Selon un document fleuve déposé à la Chambre des communes et consulté par LeDroit, la facture des cinq dernières années totalise 15,68 millions $, dont plus de la moitié pour la seule région d'Ottawa-Gatineau. En effet, les ministères et organismes fédéraux présents dans la région la capitale nationale ont déboursé 8,38 millions $ en cinq ans pour l'achat et la distribution d'eau embouteillée dans leurs édifices.
À l'échelle du pays, Travaux publics et des Services gouvernementaux affiche une facture de plus de 3 millions $ sur cinq ans, dont les trois-quarts pour la région de la capitale fédérale. Le ministère a notamment assuré l'approvisionnement en bouteilles aux employés de l'Esplanade Laurier, entre juin 2004 et septembre 2007, alors que l'eau était impropre à la consommation.
Difficile de savoir avec précision quel usage font les ministères de l'eau embouteillée, outre la consommation des fonctionnaires. Entre les exercices 2003-2004 et 2007-2008, la note de Santé Canada atteint 1,2 million $, contre 996 000 $ pour Transports Canada, 628 000 $ pour Environnement Canada, 468 000 $ pour l'Agence des services frontaliers, 245 500 $ pour le ministère du Patrimoine, 163 000 $ pour le Conseil privé ou encore 81 000 $ pour Bibliothèque et Archives.
Pendant cette période, Infrastructure Canada a dépensé 10 000 $ pour la location de rafraîchisseurs d'eau filtrée rattachés directement au système de la Ville.
Plusieurs n'ont pas été en mesure d'offrir un portrait complet de leur consommation d'eau. Certains ont indiqué que leur système financier ne permet pas de différencier l'achat de bouteilles d'eau à usage unique. C'est le cas de Ressources humaines et Développement des compétences Canada, ou encore du ministère du Travail, qui n'ont pas participé à l'étude. D'autres, comme Parcs Canada, ont soumis une facture nulle.
Situations particulières
Au ministère de la Défense, l'achat d'eau embouteillée avec des fonds publics n'est pas autorisé quand on dispose d'eau potable sur place.
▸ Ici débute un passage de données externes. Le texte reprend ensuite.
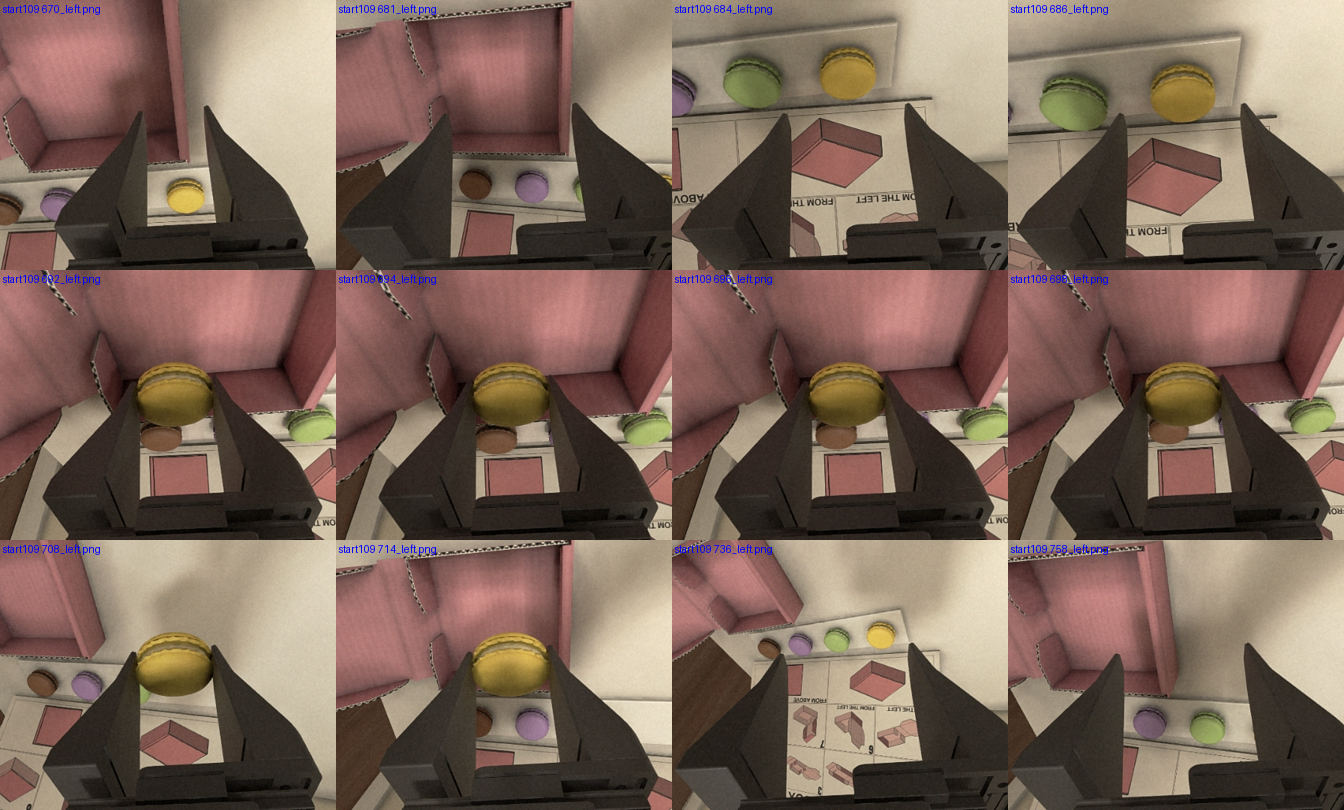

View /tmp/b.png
Ainsi, « une quantité importante d'eau est fournie aux membres des Forces canadiennes déployés dans le cadre d'opérations internationales [...] aux endroits où il n'y a pas d'eau potable ou si celle-ci est insalubre », peut-on lire dans le rapport de la Défense nationale, qui affiche une facture liée à l'eau embouteillée de 2,63 millions $ sur cinq ans.
Le ministère des Affaires étrangères est confronté à une situation similaire. Sa facture de 363 800 $ s'applique uniquement aux missions étrangères.
Le ministère des Affaires indiennes et du Nord est aussi dans une situation particulière. Près de 95 % de la facture de 3,4 millions $ sur cinq ans est attribuable à l'achat d'eau embouteillée pour les communautés des Premières nations aux prises avec des problèmes d'approvisionnement.
Impossible de connaître le nombre de fontaines d'eau potable présentes dans les édifices fédéraux. Travaux publics a indiqué qu'une telle recherche serait « exhaustive, très coûteuse en temps et exigeante en main-d'oeuvre », puisqu'elle nécessiterait « une visite des sites pour faire un décompte manuel ».
Ces révélations découlent d'une question posée en février par le député néo-démocrate Bruce Hyer, pour laquelle le gouvernement fédéral s'est prévalu d'un délai de 45 jours pour obtenir des réponses auprès de ses ministères et organismes.
L'Institut Polaris et l'Union canadienne des employés du secteur public de la Nouvelle-Écosse ont dévoilé des chiffres similaires, cette semaine. Leur rapport, intitulé Pourquoi le gouvernement fédéral dépense des millions de dollars de taxes en bouteilles d'eau ?, s'intéresse à 131 contrats accordés par Ottawa depuis avril 2006. Selon eux, la facture de 7,3 millions $ suffirait à éponger l'achat de 2918 fontaines d'eau à l'intérieur des édifices fédéraux.
« L'eau embouteillée peut être utilisée dans des situations où l'eau potable n'est pas accessible, mais ce n'est pas un substitut à l'eau du robinet », a commenté Joe Cressy, coordonnateur de la campagne de l'Institut Polaris.